Concentration-response relationships for consensus Sm.TRPM_PZQ sequence compared with twelve Sm.TRPM_PZQ variants, which exhibit an average EC₅₀ to ±PZQ of (A) <1 μM (green) or (B) >1 μM (orange). Constructs for which no praziquantel-evoked activity was observed (Y1554C, Q1670K) are shown in (b) in red. Results represent mean±sem from at least three independent transfections. C. Inset, homology model of the transmembrane spanning region (residues 1100 to 1800) of a Sm.TRPM_PZQ monomer from [2]. The enlarged view shows the location of the functionally profiled variants. Praziquantel and residues within 5Å of the praziquantel binding poise (white) are shown at the base of the voltage-sensor-like domain (VSLD) of the channel, with the S5 and S6 pore-forming helices to the left.

Fig. 4:. Relatedness between Schistosoma mansoni accessions from endemic regions.
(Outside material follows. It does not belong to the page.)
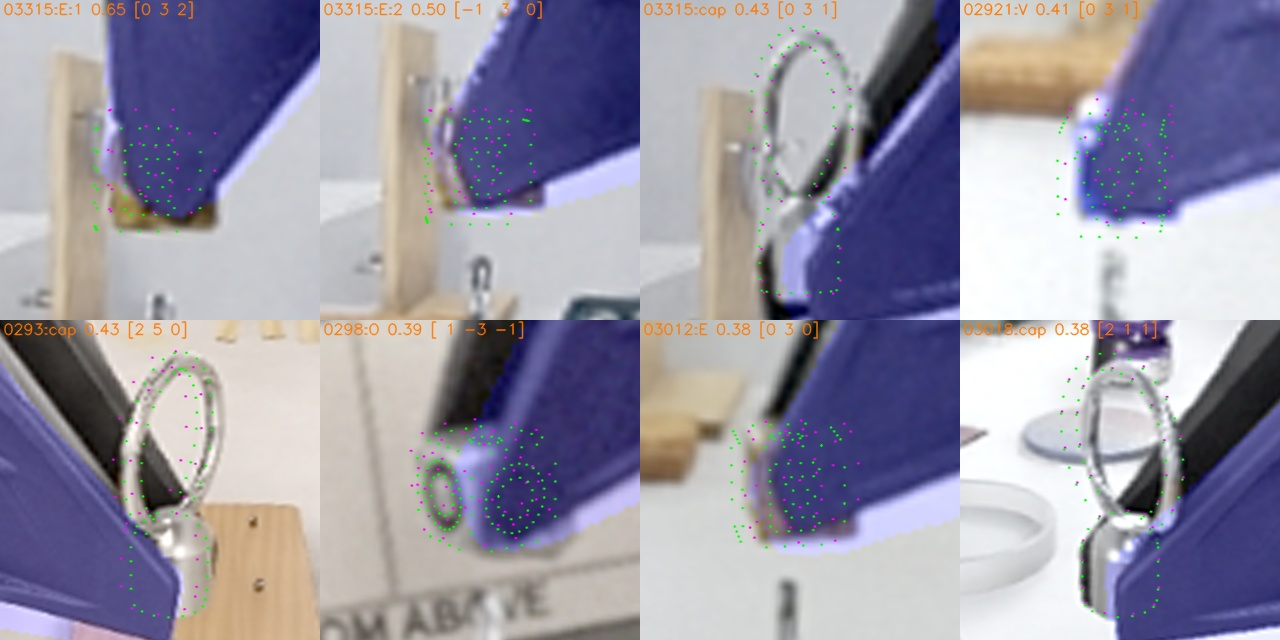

A. Ternary plots representing pairwise relationships between accessions using the three relatedness coefficients K₀, K₁, and K₂, representing the probabilities that at a given locus, the two accessions shared zero, one or two-allele identity-by-descent, respectively. Each point represents a pairwise relationship between two accessions, showing whether each accession was from the same (triangles) or different (circles) donor. Points are coloured by the inferred relationship: first-degree (pink), second-degree (green), third-degree (orange) or unrelated (blue). Only accessions from three Southern Ugandan donors and all Koome Island donors are shown. B. Inferred relationships within and between donors. The outer lines represent each donor; within each line, individual accessions are shown coloured by whether they were sampled before (dark grey) or after (light grey) treatment with praziquantel. Coloured lines represent the same pairwise relationships as a). For donors Bb1 and Bu3, all relationships are shown below the circular plot and shown in boxes where they are grouped into pre-treatment samples, post-treatment samples, and pre- and post-treatment samples (spanning treatment). Within the boxes, dotted lines represent relationships inferred by NgsRelate but were found to have a lower degree or no-relation by Sequoia. C. The effect of praziquantel treatment on nucleotide diversity (π) was calculated for each donor infrapopulation (Bb1, Bu1 and Bu3) and all Koome group island samples. Nucleotide diversity was calculated in 5 kb non-overlapping windows across each autosome for each pre-treatment (purple) and post-treatment (yellow) population (including related samples). For all boxplots, the central line indicates the median, and the top and bottom edges of the box indicate the 25th and 75th percentiles, respectively. The maximum whisker lengths are specified as 1.5 times the interquartile range. D. Identification of a circulating lineage of S. mansoni on Damba Island (the northernmost island of the Koome group islands). We identified a cluster of nine accessions, all with third-degree identical by descent relationships, which clustered phylogenetically with accessions from Lake Albert.